WWW: Weekend Wrental Wreviews 56

Let's see what I saw this week for Weekend Wrental Wreviews in my 56th WWW:

1) F/X:
I've always had the notion that this was one of the big ‘80s movies that I'd missed, that it was something my friends raved about. Maybe I was confusing it with something else, or maybe it was a big deal because Brian Dennehy was an alumni of my high school. I like his work, but he doesn't show up until halfway into the movie. The star is Bryan Brown, an Australian who looks and sounds really familiar, but who I couldn't place. Checking his credits now, I do kind of remember him from Cocktail as the mentor bartender. But here, he takes front and center as a movie special effects wizard hired by the witness protection program to help fake the death of a mobster, played by Jerry Orbach. Of course, things go wrong, and Brown's Rollie Tyler finds himself framed and on the run from the law.
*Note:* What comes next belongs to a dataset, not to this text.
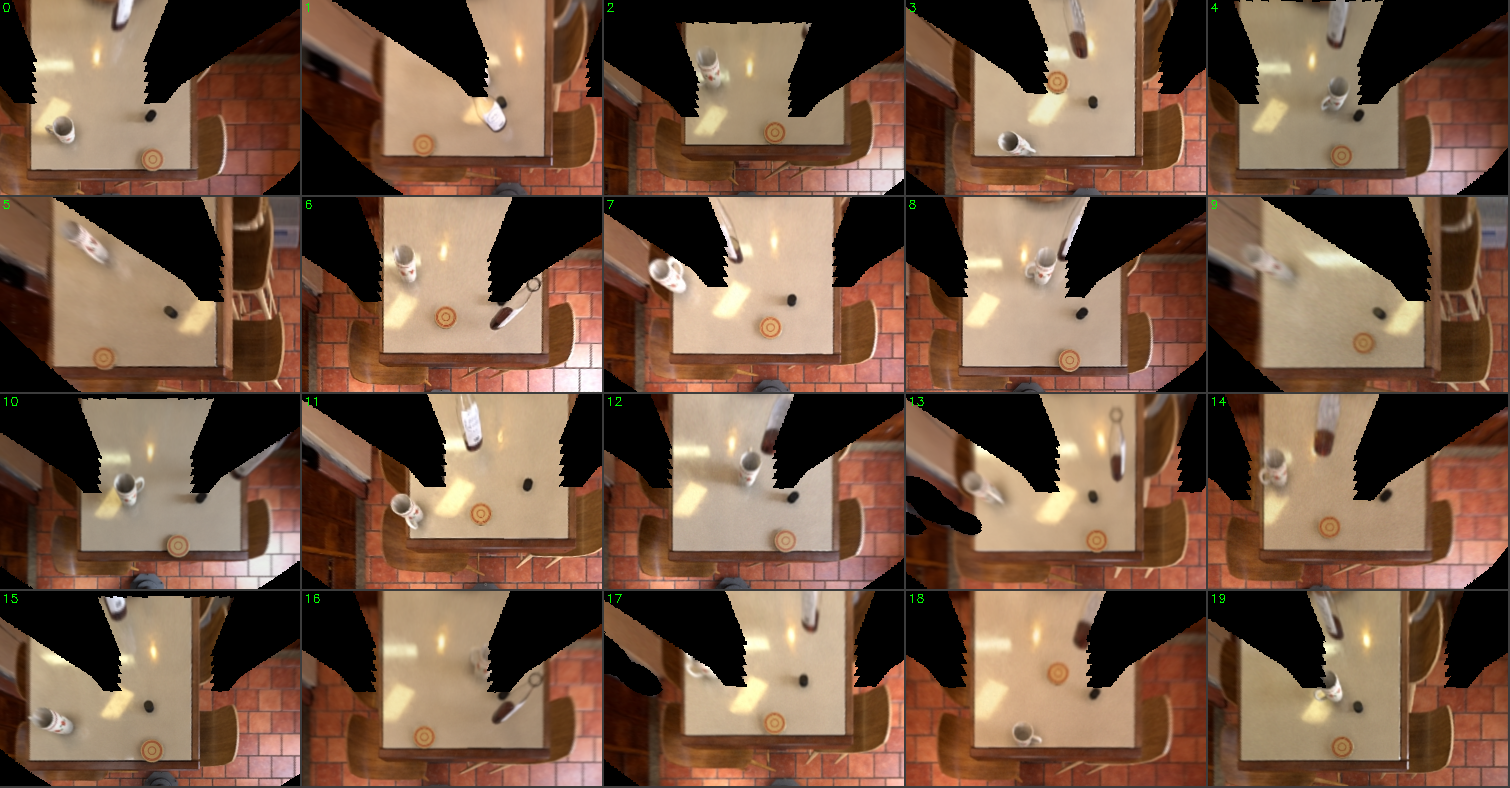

Enter Dennehy as a gruff cop who realizes some things don't quite add up. There are some great dated scenes with him working with the computer girl to piece clues together on a computer with glowing green type. Ah, the ‘80s. It's actually an interesting story, with some realistic fighting. In one scene, instead of being some Hollywood choreographed martial arts sequence, Rollie has a struggle with a hitman in which he hurls pots and pans and anything he can find at the guy. Ultimately, Rollie kind of becomes a special effects superhero, outwitting mobsters with smoke and mirrors and other tricks. Lacking a bigger budget, it all feels more like a television movie-of-the-week. While entertaining with some genuinely likable characters, it doesn't feel like something that was ever shown in a movie theater. Maybe I simply waited too long to see it.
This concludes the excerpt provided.